Throughout his eight years in office, Mr Khatami was fearful of mobilising the huge people power at his disposal. His reticence was exploited by his ruthless opponents: the student unrest convinced the regime it had to block Mr Khatami at every turn, fearing he was an Iranian Gorbachev who would bring about the collapse of a system he was trying to reform. His supporters went on to win parliamentary elections the following year but the unelected and more powerful Guardian Council vetted all legislation that attempted to liberalise the system. The regime also used its control of the judiciary to close newspapers and jail several of Mr Khatami's leading allies.

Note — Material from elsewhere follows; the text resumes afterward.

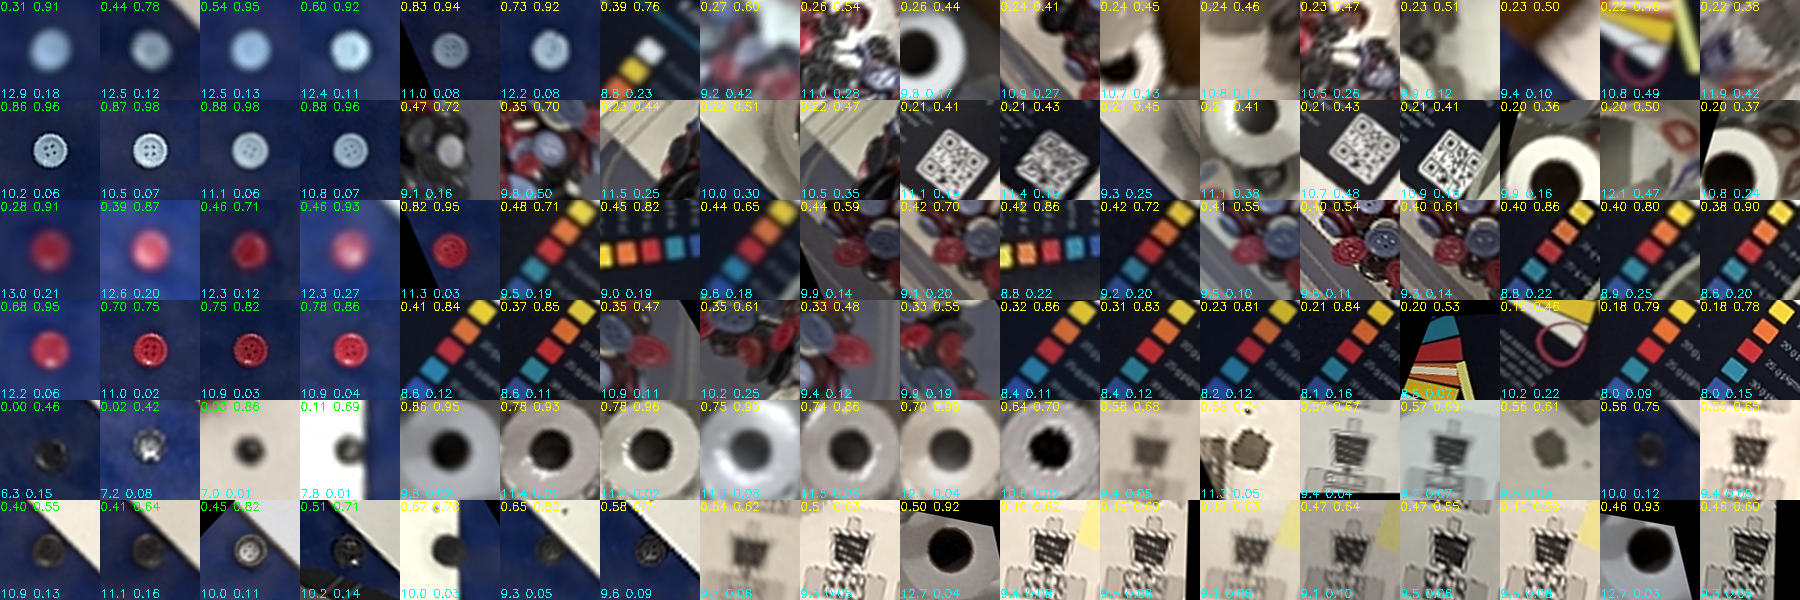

His main campaign strategist, Sa'id Hajjarian, was meanwhile shot in the head by right-wing vigilantes, narrowly escaping death.

Today Mr Hajjarian is behind bars, rounded up recently like many of Mr Khatami's former aides because of their support this time for Mr Mousavi, who is also unwilling to mobilise people power on the streets where it can be crushed. But, unlike Mr Khatami, Mr Mousavi has assumed the perilous mantle of a protest leader. He has defied Iran's ultimate authority, Ayatollah Ali Khamenei, by branding Mr Ahmadinejad's re-election "illegitimate" and is devising peaceful ways of challenging the regime.

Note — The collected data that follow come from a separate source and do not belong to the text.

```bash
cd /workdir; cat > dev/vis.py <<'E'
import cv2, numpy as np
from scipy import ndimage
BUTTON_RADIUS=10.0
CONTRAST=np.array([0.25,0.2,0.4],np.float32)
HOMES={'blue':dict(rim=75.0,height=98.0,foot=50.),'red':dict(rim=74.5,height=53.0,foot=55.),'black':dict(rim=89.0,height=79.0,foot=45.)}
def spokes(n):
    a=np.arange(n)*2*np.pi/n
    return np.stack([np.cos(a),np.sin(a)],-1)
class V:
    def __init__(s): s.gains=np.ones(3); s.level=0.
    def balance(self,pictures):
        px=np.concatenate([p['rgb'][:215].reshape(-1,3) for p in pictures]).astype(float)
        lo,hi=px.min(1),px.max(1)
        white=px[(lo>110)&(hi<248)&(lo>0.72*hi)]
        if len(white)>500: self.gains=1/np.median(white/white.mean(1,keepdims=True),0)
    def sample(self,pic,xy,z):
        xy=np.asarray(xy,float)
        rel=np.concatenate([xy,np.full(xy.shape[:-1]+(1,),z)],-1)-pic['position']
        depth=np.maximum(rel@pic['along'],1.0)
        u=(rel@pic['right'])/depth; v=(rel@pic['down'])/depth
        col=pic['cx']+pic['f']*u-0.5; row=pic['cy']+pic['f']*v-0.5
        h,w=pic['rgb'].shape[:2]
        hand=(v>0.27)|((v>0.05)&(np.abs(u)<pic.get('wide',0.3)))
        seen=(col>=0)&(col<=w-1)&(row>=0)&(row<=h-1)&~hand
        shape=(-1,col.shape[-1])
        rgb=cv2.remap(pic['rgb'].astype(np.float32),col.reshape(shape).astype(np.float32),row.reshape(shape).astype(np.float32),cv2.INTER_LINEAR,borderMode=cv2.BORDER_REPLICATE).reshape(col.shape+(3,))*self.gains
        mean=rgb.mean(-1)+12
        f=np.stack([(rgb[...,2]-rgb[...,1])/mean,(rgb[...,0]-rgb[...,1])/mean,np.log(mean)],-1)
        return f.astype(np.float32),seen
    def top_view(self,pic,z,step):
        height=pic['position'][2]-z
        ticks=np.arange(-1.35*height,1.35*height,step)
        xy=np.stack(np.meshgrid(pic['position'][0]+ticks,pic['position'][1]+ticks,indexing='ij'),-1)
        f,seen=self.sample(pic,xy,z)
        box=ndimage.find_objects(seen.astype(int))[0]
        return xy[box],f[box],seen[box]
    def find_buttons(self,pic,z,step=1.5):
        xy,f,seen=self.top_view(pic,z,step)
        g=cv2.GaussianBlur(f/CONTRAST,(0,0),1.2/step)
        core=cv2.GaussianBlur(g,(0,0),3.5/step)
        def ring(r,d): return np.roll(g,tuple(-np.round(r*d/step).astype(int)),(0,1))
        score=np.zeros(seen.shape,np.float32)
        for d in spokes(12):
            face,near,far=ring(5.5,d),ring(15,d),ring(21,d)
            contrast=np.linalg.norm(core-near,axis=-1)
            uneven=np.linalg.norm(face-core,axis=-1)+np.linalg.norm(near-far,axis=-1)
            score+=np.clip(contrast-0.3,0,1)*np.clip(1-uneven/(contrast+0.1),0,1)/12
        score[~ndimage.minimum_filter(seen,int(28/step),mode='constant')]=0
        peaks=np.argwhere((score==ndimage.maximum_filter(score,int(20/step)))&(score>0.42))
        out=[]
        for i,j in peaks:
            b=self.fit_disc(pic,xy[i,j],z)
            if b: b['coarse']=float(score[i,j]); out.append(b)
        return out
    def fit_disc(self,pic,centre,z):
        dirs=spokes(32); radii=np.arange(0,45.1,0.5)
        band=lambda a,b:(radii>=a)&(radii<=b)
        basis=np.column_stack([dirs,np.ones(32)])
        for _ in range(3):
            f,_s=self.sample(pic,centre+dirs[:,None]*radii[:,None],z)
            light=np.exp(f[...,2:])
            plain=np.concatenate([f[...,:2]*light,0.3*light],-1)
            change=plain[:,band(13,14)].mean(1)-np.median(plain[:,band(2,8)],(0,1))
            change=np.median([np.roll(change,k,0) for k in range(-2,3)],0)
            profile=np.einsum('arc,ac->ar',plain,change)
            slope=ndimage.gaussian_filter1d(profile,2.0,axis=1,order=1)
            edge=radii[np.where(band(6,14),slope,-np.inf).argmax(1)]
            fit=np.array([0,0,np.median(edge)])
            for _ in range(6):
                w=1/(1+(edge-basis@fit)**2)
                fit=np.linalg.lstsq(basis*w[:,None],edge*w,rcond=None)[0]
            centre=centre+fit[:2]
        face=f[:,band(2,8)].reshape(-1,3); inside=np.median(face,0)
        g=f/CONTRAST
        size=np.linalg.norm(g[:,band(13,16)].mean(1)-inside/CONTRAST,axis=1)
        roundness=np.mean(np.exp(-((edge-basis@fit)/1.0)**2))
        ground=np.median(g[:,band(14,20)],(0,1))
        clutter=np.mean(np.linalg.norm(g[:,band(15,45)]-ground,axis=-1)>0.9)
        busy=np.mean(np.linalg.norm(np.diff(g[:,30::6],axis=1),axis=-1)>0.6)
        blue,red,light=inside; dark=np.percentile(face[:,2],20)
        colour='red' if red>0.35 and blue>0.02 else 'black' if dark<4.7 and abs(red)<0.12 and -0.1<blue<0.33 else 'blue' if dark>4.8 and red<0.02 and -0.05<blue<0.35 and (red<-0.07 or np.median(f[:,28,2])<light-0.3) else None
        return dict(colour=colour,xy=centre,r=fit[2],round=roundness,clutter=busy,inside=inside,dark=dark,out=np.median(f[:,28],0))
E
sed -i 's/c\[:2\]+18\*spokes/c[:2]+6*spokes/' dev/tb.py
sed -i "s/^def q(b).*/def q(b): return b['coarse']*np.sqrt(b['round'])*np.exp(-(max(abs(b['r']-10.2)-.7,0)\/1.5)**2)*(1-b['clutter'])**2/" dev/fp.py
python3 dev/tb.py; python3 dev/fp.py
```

The anger today, of course, is much deeper than a decade ago: then it was ignited by press curbs: now it is fuelled by the wholesale disenfranchisement of the people by a "stolen" election. Mohsen believed in 1999 that the old guard would be so shaken by the student unrest that it would yield to some of the reformists' demands. His optimism was understandable. There was a feeling that the regime would have buckled to a demographic imperative: most Iranians had been born after the revolution and were chafing against its restrictions.

Mr Khatami's 1997 election victory ushered in a "Tehran spring" that was palpable on the streets. Iran also began opening to the world. In December 1997 Tehran hosted the annual summit of the Organisation of the Islamic Conference, which was attended by all 55 members. Arab Gulf states that had supported Saddam Hussein's eight-year war against what he termed "Persian cockroaches", showed up, among them Saudi Arabia's then crown prince, now king, Abdullah ibn Abdul Aziz Al Saud, signalling a new chapter in improved relations between the Shia and Sunni powerhouses of the Gulf region.

The following month Mr Khatami called for a dialogue with the "great American people" that would break down the "bulky wall of mistrust" between their two countries. Mohsen and millions of young Iranians like him were confident that at home and abroad Iran's sullen hardliners, who had an iron grip on most levers of power, would be unable reverse the thrust of history. "They can't shove the genie back into the bottle," he asserted cheerfully. Yet they did. At least until last month's momentous elections and their febrile aftermath stirred the dormant genie that is now swelling with defiant energy to break free.